Sad news from the Buchanan Owners Association
Alan Buchanan, one of the last great yacht designers from the era when yachts were still built the traditional way and looked absolutely gorgeous, has passed away at a great age – by my calculation he would have been 92 or possibly 93.
His glory days were during his time working as a yacht designer at Burnham; many of the successful racers of the the 1950s era were the product of his drawing board. However, he continued to draw boats well into years that for most of us would be retirement or even dotage.

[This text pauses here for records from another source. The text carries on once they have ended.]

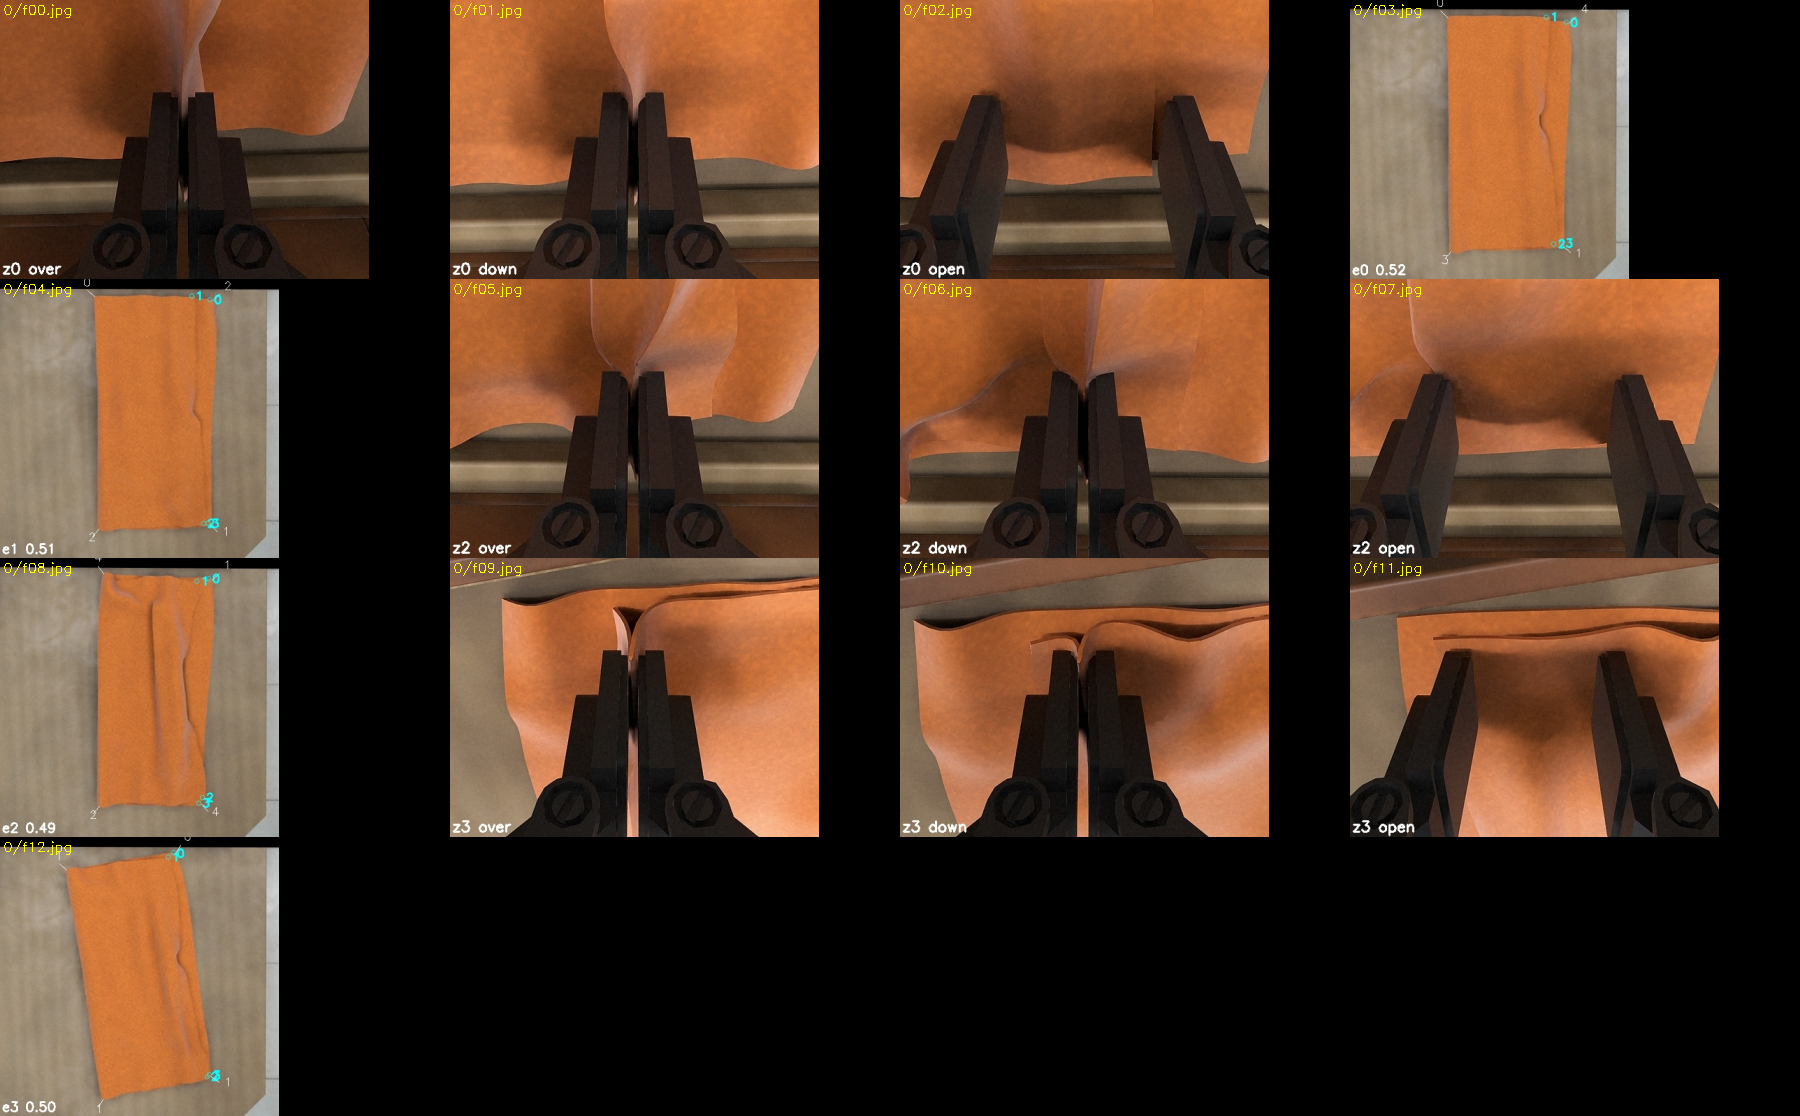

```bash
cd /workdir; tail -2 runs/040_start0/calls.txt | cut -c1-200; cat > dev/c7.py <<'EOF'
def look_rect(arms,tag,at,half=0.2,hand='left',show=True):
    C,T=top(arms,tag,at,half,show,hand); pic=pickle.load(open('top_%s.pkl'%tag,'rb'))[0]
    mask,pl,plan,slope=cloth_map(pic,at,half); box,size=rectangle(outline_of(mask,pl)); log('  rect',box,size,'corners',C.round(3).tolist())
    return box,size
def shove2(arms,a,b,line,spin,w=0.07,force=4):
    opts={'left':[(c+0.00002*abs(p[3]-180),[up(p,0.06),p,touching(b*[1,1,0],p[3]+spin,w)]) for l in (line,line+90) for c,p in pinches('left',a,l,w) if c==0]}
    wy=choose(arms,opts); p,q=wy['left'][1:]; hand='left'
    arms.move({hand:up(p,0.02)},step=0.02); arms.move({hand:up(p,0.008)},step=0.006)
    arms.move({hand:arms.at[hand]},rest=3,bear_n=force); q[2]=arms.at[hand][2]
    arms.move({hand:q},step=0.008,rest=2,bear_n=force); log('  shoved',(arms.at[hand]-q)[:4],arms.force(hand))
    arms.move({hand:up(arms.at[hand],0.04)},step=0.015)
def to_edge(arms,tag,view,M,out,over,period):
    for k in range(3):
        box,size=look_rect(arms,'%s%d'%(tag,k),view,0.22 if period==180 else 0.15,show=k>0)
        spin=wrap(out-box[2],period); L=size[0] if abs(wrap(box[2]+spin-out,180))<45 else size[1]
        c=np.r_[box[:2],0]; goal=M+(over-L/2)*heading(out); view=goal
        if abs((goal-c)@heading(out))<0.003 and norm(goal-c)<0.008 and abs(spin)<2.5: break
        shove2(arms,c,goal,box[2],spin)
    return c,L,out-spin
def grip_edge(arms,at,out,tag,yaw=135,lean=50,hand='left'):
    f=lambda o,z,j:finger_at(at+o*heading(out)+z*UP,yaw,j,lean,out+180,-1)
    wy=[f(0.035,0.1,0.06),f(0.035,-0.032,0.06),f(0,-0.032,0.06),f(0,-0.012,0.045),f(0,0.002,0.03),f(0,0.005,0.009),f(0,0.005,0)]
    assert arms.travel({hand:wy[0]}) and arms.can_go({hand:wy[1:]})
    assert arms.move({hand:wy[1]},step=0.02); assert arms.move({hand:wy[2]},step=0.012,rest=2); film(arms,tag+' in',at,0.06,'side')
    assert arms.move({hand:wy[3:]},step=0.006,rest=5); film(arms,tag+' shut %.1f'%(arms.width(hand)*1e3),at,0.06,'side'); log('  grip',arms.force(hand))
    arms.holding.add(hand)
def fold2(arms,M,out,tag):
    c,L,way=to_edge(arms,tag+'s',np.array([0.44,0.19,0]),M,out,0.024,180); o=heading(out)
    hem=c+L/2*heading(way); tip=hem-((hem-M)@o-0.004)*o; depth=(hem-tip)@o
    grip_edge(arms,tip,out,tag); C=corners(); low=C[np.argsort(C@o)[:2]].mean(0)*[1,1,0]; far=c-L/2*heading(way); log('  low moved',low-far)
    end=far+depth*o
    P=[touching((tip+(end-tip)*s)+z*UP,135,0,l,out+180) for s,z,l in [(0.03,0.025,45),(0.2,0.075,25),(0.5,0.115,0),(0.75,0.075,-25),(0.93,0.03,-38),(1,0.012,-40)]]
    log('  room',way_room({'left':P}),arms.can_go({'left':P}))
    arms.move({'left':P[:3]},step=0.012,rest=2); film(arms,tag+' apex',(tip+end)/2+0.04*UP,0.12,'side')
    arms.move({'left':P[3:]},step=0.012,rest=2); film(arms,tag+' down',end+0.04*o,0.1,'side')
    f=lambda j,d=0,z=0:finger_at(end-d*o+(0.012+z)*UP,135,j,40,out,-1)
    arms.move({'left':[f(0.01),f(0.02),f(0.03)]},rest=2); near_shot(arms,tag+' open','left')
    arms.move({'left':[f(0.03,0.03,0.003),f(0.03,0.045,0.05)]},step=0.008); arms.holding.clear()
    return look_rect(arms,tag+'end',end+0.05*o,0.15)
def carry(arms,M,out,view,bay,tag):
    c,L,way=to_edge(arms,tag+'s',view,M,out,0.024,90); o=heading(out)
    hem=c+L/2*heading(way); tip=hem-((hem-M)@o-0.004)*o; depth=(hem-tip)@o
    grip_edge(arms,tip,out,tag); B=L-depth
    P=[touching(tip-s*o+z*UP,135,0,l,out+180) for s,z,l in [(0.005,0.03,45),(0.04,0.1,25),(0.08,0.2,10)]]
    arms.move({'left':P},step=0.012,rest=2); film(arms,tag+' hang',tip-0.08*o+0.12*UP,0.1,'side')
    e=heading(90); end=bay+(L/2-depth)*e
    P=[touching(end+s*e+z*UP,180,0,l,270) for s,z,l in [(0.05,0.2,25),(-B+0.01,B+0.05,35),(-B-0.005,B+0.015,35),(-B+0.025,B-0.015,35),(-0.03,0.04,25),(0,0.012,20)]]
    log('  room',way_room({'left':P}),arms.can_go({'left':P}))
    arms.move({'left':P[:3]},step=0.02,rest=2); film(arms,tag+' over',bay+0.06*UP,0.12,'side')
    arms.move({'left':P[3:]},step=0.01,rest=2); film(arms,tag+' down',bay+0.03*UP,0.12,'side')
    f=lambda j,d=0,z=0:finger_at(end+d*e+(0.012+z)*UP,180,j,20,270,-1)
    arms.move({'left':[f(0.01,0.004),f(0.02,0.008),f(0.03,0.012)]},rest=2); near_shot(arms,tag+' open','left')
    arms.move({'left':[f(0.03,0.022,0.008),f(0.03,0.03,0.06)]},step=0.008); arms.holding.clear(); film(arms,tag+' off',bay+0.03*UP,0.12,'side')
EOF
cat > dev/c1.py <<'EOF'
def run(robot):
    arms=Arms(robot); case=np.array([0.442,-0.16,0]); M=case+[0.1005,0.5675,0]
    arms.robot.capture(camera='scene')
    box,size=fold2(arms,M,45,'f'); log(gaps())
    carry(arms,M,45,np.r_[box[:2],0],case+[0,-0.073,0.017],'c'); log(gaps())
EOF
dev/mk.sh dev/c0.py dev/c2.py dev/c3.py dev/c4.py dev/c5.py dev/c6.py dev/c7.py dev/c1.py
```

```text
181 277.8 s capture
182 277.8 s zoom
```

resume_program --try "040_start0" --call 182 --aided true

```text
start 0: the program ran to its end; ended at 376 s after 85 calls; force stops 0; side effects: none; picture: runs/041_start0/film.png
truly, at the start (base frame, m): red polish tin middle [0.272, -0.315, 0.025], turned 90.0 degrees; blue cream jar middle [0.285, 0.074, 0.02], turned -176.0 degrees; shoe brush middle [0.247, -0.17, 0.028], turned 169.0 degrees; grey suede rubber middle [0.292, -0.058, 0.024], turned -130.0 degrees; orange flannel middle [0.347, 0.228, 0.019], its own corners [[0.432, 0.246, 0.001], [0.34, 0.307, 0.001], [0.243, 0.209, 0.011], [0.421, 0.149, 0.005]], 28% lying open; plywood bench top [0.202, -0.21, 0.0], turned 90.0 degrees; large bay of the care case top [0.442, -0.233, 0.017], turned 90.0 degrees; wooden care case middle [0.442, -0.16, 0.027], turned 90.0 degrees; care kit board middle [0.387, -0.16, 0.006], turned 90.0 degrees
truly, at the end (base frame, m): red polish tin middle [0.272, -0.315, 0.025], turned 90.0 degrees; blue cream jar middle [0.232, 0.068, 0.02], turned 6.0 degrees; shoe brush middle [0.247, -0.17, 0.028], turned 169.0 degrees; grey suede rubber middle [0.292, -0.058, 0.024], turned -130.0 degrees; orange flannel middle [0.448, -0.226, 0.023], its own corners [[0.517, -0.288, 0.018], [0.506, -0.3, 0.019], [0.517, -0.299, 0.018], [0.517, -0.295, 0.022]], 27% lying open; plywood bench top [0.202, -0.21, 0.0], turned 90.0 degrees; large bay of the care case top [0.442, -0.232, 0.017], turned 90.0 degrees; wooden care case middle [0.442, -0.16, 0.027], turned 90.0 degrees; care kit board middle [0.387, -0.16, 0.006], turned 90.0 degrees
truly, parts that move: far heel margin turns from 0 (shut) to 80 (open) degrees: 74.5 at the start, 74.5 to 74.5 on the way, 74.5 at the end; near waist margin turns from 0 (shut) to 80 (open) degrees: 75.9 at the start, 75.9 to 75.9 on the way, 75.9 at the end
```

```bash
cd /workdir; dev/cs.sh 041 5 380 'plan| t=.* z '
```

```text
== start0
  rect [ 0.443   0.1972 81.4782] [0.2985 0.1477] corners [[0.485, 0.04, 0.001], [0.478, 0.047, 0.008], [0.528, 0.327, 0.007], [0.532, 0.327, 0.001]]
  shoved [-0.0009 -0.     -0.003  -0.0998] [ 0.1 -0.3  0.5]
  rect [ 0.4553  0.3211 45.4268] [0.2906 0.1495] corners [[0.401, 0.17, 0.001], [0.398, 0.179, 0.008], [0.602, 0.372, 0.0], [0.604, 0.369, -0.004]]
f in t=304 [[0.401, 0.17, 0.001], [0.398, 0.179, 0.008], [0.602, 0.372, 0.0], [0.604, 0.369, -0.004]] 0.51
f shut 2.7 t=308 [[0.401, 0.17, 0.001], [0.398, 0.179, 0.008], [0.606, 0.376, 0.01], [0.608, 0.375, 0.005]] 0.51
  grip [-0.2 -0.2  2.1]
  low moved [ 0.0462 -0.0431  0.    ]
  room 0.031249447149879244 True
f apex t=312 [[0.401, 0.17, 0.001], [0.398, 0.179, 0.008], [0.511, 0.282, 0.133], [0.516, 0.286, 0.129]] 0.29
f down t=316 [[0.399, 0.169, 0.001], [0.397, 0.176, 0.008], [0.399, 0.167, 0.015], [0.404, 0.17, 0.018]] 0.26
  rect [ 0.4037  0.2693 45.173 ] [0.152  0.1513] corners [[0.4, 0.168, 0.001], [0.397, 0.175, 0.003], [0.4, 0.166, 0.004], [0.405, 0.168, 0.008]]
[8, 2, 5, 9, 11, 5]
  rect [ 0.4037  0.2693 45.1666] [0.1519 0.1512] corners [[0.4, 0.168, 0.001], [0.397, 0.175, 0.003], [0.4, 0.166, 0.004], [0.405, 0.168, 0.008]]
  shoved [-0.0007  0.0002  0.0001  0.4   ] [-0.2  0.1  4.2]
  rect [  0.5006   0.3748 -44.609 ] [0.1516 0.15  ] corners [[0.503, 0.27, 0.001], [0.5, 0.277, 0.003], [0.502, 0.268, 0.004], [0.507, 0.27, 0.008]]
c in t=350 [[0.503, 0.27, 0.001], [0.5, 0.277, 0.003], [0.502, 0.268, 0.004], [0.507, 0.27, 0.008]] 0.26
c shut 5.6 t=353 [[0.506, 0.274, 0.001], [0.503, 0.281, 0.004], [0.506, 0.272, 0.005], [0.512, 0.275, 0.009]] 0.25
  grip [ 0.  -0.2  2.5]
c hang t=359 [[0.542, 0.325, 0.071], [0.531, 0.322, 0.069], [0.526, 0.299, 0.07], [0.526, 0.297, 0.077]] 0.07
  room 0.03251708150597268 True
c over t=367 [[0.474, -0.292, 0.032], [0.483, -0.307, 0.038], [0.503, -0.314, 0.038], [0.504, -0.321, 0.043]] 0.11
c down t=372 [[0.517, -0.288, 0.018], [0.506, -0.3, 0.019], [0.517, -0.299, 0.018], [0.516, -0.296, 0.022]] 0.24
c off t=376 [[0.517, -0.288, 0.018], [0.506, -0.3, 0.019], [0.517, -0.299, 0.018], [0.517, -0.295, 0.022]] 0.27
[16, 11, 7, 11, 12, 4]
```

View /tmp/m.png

The Buchanan Owners Association website has an excellent article by John Leather about Buchanan’s work – as a memorial it would be difficult to beat, so read it here. Classic Boat’s short announcement is here, and there’s a Wikipedia entry about his Hilbre One Design here.
The Daily Telegraph has this nice obituary for boat and canoe designer and DIY hero Percy Blandford.
‘Percy Blandford, who has died aged 101, was at the heart of the British do-it-yourself boom in the period of austerity that followed the Second World War… his blueprints for home-built craft allowed thousands of enthusiasts, who would otherwise have been unable to afford the experience, to get out on the water.’
My thanks to Blandford fan Chuck Leinweber of Duckworks Magazine for finding this one.
Weir Quay Boatyard has published a tribute to River Tamar fisherman Allen Jewitt that can only be called beautiful.
The Tamar has clearly lost one of its characters, and many of his neighbours will miss a treasured friend.
Allen Jewitt, who died suddenly a few days ago at the age of 70, lived on the water for many decades and was the last full-time net fisherman on the river until that business had to be ended in order to sustain stocks. From that time he caught eels until just last year.
In reading the Weir Quay folks’ obituary, I feel I can almost hear the snap of another link with history being lost forever.
YouTube has a nice documentary in which he talks about his life and demonstrates how he made his living catching eels in the lovely River Tamar, and it’s immediately clear why he was held in such affection by his neighbours on the river.
I particularly like one line that makes me smile in particular: ‘They call these things danbuoys – they must have been named after a man called Dan Boy.’